You must get your threads to return status, like SUCCESS or TIMEOUT, and
your waiting thread must read that status to determine what the thread
did. Only your thread really knows for sure what happened, it's the
only way. Time based solutions will fail because you can't measure time
accurately enough to tell what happened.

I'd recommend that your threads use the Callable interface, and your
waiter use its Future object to wait and determine status.

You'll have to roll your own exits status, but that should be easy.

enum ExitStatus { SUCCESS, TIMEOUT }

should do it.

Future<ExitStatus> ... etc.
 
M

mikew01

This is a terrible idea that can't ever work correctly, for a variety of
reasons.

You must get your threads to return status, like SUCCESS or TIMEOUT, and
your waiting thread must read that status to determine what the thread
did.  Only your thread really knows for sure what happened, it's the
only way.  Time based solutions will fail because you can't measure time
accurately enough to tell what happened.

I'd recommend that your threads use the Callable interface, and your
waiter use its Future object to wait and determine status.

You'll have to roll your own exits status, but that should be easy.

   enum ExitStatus { SUCCESS, TIMEOUT }

should do it.

   Future<ExitStatus> ... etc.

Thanks for the suggestions.
 
M

Mike Schilling

John said:
mikew01 said:
I am trying to write a method that detects when a thread has timed
out waiting for a resource, for brevity I have included the
important
parts below in the lock method.
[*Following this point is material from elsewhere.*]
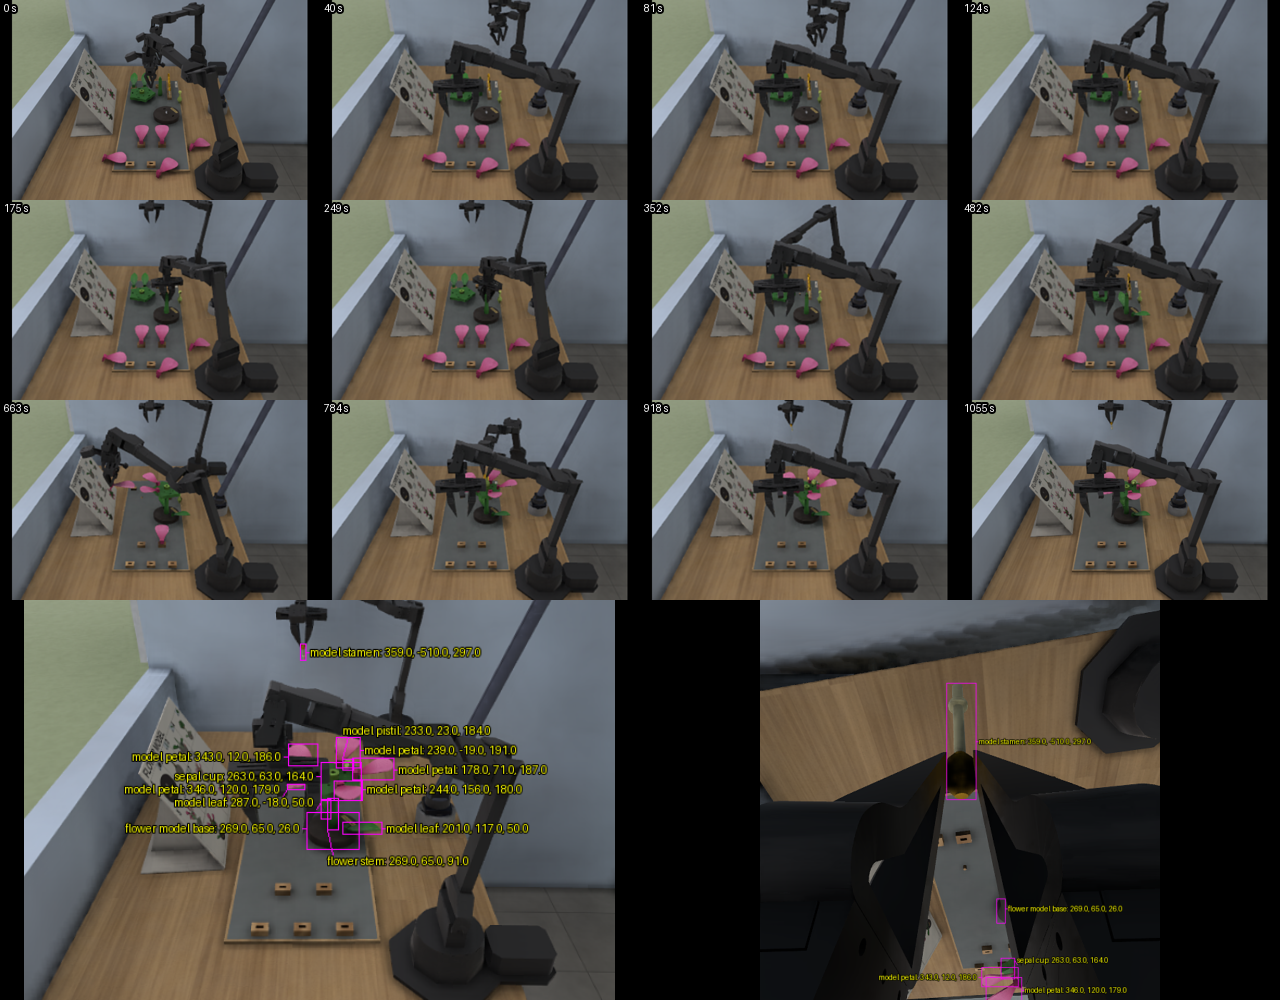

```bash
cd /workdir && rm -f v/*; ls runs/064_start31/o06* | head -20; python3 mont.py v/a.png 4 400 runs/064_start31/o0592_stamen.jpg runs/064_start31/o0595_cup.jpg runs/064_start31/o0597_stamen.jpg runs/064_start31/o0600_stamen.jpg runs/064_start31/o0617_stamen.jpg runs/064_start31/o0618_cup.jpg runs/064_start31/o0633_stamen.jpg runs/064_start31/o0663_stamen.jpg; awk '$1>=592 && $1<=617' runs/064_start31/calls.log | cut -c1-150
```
I am finding that when I specify a
value of around 6000ms and above the period is calculated lower
than
the timeout which results in the code thinking that the thread has
not timed out waiting but has simply been released from a notify.
It appears that either wait( timeout ) is releasing early or I am
not
using the correct method for gauging the time to obtain period.
[...]
synchronized ( requester )
{
requester.wait( timeout );
}
[...]

"Always invoke wait inside a loop that tests for the condition being
waited for."

<http://java.sun.com/docs/books/tutorial/essential/concurrency/guardmeth.
html>
<http://java.sun.com/javase/6/docs/api/java/lang/Object.html#wait(long)>
<http://www.javaconcurrencyinpractice.com/>

This looks to me like the correct logic, encapsulated reasonably well:

public class EventUtils
{
public static void waitforEvent(
long maxDelay, Object lock, EventChecker checker)
throws InterruptedException
{
synchronized(lock)
{
long start = System.currentTimeMillis();
long toWait = maxDelay;
while (true)
{
lock.wait(toWait);
if (checker.isDone())
break;
if (maxDelay > 0)
{
long elapsed = System.currentTimeMillis() - start;
if (elapsed >= maxDelay)
break;
toWait = maxDelay - elapsed;
}
}
}
}

public interface EventChecker
{
boolean isDone();
}
}
 
D

Daniel Pitts

Mike said:
This looks to me like the correct logic, encapsulated reasonably well:

public class EventUtils
{
public static void waitforEvent(
long maxDelay, Object lock, EventChecker checker)
throws InterruptedException
{
synchronized(lock)
{
long start = System.currentTimeMillis();
long toWait = maxDelay;
while (true)
// Almost correct, should use:
while (!checker.isDone())
// because we don't want to wait if the event has already completed.
{
lock.wait(toWait);
if (checker.isDone())
break;
if (maxDelay > 0)
{
long elapsed = System.currentTimeMillis() - start;
if (elapsed >= maxDelay)
break;
toWait = maxDelay - elapsed;
}
}
}
}

public interface EventChecker
{
boolean isDone();
}
}

Using Lock and Condition classes may be a better choice for some code bases.